Japon hükümeti bile yapılan bu zulme sessiz kalmazken, hatta dünya Uygur kurultayına ev sahipliği yapacak medeni cesareti gösterirken, Türk hükümeti yetkililerinin sessiz kalması endişe verici. Dünya Uygur Kurultayı başkanı Rabia Kadir’in ülkemize girişinin hala yasak olması da ayrı bir zulüm.
Yakup Han’ın kurduğu Doğu Türkistan devletini 1876 da yıkan Çinliler, zulüm ve katliamlarla bu karanlık esareti 1930 lara kadar devam ettirdiler. 1931 Yılında Çin zulmüne karşı milli bir ayaklanma meydana geldi. 1933 yılında Kaşgar’da Doğu Türkistan istiklalini ilan ederek, “Şarki Türkistan İslam Cumhuriyetini” kurdu. Hacı Hoca NİYAZ Cumhurbaşkanı, Sabit DAMOLLA başbakan oldu. Ruslarla işbirliği yapan Çin hükümeti, aralarında Cumhurbaşkanı ve Başbakanın da olduğu binlerce soydaşımızı şehit ederek kurulan bu milli devleti yıktılar.
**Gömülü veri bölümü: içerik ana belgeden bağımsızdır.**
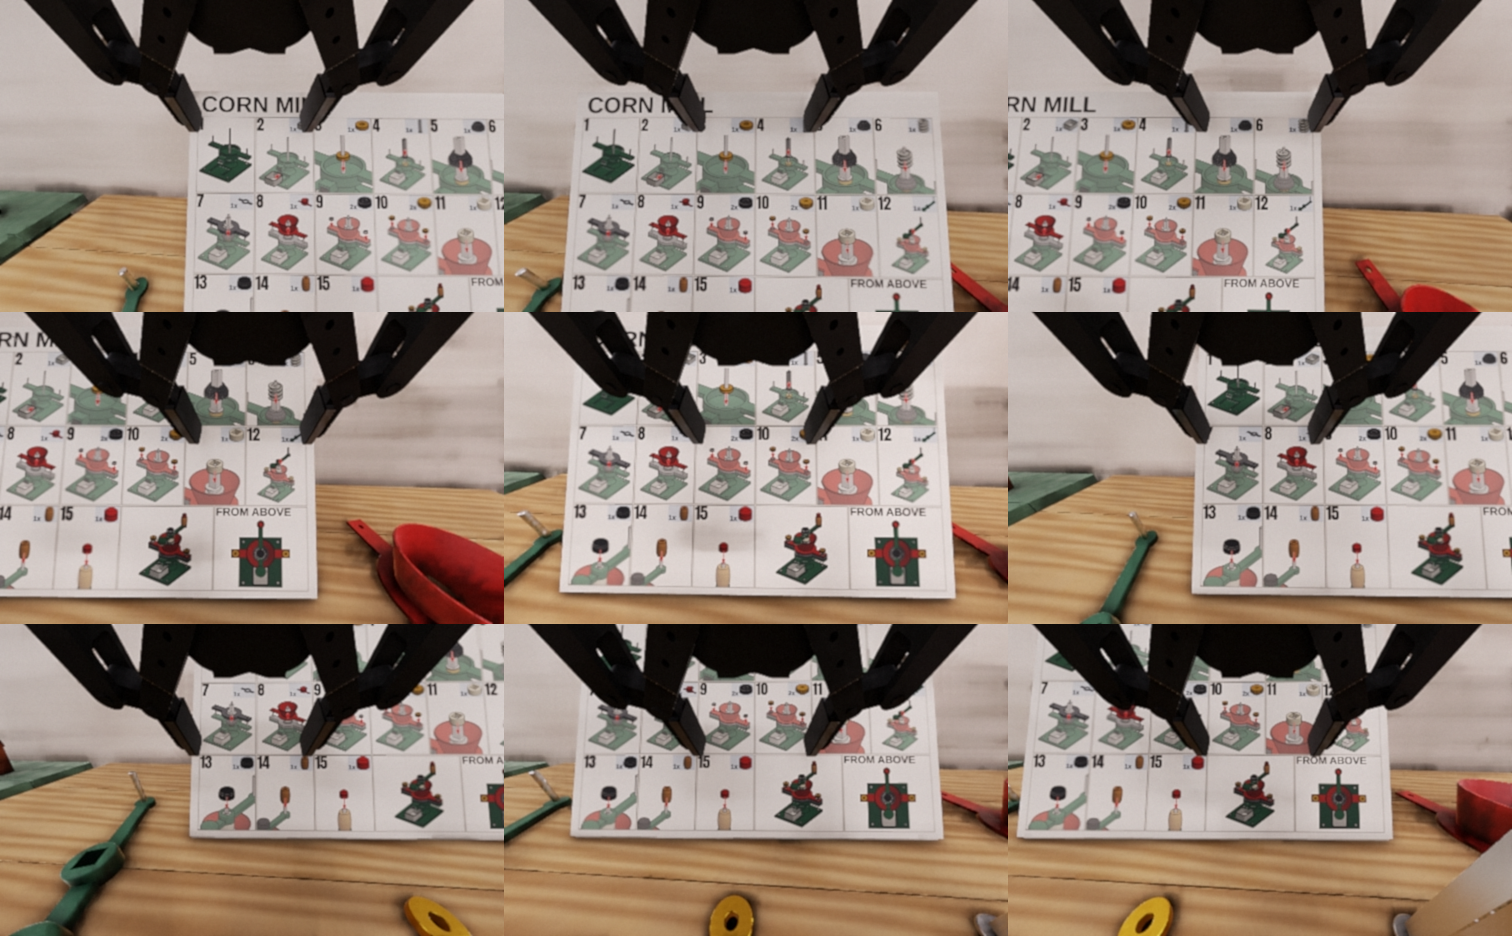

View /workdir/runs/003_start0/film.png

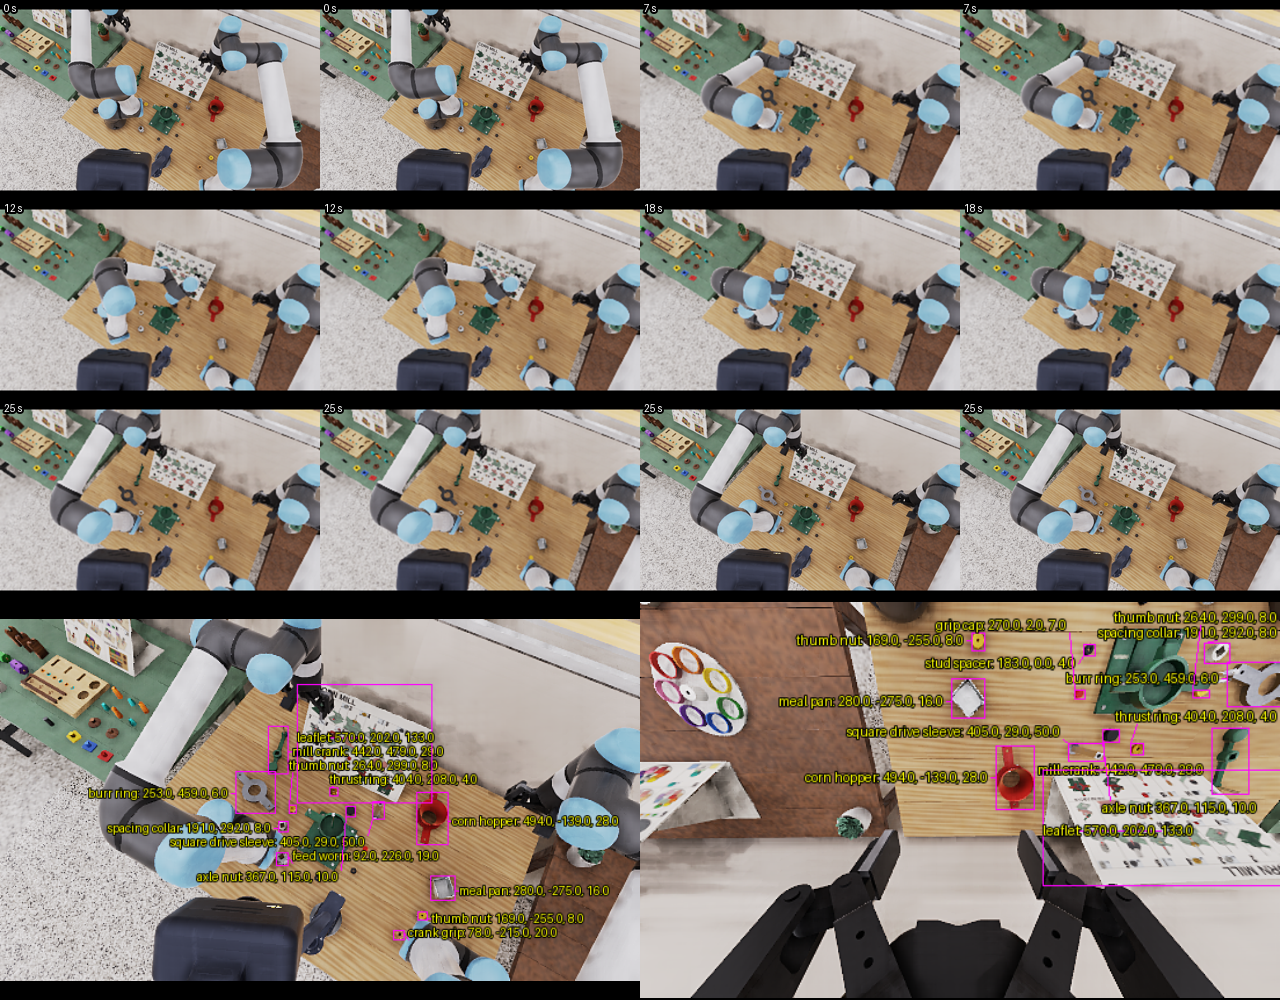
Yine Merhum İsa Yusuf ALPTEKİN’in dilinden:
“Ben bu yapılan vahşeti ve katliamları insanlık alemine, dindaşlarımıza ve soydaşlarımıza duyurmak ve anlatmak, onlardan yardım talep etmek için, 1938-1940 yıllarında Orta Doğu ve uzak doğuya uzunca bir seyahatler yaptım. Bu ülkeler, Suudi Arabistan, Türkiye, Hindistan, Singapur, Sirilanka, Filipinler, Mısır, Lübnan, Suriye, İran, Irak, Afganistan, Burma devletleri…vb. Buraların en yetkili devlet başkanlarını ve dini liderlerini ziyaret ederek görüşmeler yaptım.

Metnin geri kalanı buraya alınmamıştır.